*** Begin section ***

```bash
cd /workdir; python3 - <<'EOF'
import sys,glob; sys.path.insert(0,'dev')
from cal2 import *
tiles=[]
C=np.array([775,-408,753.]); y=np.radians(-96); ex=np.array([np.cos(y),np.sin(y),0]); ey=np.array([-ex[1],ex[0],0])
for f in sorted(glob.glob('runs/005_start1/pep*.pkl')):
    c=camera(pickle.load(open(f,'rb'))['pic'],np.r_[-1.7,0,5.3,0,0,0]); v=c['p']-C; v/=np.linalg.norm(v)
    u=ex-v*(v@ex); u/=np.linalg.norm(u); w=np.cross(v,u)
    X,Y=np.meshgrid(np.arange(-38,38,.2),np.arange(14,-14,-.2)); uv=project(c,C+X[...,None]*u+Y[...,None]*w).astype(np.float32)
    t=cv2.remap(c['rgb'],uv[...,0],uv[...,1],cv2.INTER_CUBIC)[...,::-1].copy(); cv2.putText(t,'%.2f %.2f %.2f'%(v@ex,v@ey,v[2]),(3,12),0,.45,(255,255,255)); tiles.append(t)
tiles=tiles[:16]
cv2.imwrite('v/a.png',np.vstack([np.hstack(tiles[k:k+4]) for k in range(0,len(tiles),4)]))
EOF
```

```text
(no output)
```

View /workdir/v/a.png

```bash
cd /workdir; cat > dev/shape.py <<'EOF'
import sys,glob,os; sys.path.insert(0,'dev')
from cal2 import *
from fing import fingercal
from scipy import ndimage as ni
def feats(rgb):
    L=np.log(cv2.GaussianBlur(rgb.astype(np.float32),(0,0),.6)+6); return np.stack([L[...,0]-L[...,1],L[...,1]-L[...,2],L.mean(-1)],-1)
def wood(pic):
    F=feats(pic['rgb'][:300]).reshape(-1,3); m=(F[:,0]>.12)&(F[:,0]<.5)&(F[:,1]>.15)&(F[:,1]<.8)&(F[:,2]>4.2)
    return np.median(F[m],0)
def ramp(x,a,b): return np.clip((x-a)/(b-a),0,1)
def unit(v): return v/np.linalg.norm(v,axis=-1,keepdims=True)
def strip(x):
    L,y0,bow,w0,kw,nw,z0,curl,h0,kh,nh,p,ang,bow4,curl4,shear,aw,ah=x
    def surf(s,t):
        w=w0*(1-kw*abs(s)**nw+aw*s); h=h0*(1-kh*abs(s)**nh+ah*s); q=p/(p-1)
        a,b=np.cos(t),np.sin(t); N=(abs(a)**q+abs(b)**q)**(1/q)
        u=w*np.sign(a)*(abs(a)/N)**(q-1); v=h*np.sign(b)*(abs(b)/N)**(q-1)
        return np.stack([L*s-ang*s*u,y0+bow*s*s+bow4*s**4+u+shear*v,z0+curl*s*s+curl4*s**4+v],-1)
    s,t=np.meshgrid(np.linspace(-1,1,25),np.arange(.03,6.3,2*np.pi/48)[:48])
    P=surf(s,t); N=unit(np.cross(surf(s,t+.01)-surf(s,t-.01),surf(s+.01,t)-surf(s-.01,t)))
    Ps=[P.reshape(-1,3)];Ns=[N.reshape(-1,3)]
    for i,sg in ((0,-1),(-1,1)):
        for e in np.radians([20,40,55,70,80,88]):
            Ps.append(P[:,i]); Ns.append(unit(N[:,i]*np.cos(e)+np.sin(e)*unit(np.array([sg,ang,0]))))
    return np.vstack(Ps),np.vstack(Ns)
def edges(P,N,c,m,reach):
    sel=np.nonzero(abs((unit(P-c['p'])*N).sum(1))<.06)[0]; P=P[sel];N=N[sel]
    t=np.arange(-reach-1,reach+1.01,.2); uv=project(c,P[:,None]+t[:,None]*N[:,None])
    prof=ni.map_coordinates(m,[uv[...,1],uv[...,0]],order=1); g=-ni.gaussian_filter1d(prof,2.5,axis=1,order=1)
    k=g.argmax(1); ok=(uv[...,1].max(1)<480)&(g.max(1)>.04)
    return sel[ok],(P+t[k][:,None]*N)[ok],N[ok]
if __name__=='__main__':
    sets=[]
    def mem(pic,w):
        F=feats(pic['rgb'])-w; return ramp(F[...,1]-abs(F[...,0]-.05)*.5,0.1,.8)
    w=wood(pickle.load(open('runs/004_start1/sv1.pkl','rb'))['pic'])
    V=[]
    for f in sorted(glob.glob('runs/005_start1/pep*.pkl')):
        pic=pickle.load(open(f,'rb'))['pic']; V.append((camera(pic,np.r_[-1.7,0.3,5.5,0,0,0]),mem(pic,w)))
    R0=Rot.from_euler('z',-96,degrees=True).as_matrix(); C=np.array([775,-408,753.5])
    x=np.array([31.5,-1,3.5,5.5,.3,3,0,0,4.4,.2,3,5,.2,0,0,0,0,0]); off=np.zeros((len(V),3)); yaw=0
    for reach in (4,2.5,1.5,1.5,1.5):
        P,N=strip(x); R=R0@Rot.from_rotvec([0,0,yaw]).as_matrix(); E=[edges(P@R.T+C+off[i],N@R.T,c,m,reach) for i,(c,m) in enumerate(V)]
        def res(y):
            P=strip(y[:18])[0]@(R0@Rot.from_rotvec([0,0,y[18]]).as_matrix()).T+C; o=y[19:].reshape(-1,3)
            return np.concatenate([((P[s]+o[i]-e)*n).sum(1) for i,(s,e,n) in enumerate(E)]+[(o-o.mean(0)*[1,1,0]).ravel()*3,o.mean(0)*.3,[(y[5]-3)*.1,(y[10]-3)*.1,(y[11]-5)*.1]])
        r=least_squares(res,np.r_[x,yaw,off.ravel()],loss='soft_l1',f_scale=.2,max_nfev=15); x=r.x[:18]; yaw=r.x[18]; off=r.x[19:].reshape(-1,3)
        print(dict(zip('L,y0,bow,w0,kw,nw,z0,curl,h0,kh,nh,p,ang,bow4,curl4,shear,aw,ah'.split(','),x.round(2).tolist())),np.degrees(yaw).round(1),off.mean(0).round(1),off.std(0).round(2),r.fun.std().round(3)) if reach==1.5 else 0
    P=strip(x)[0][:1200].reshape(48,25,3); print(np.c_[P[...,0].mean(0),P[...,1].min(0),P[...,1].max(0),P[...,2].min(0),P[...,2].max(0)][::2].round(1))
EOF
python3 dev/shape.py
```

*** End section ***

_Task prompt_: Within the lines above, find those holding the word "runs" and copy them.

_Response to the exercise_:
for f in sorted(glob.glob('runs/005_start1/pep*.pkl')):
    w=wood(pickle.load(open('runs/004_start1/sv1.pkl','rb'))['pic'])
    for f in sorted(glob.glob('runs/005_start1/pep*.pkl')):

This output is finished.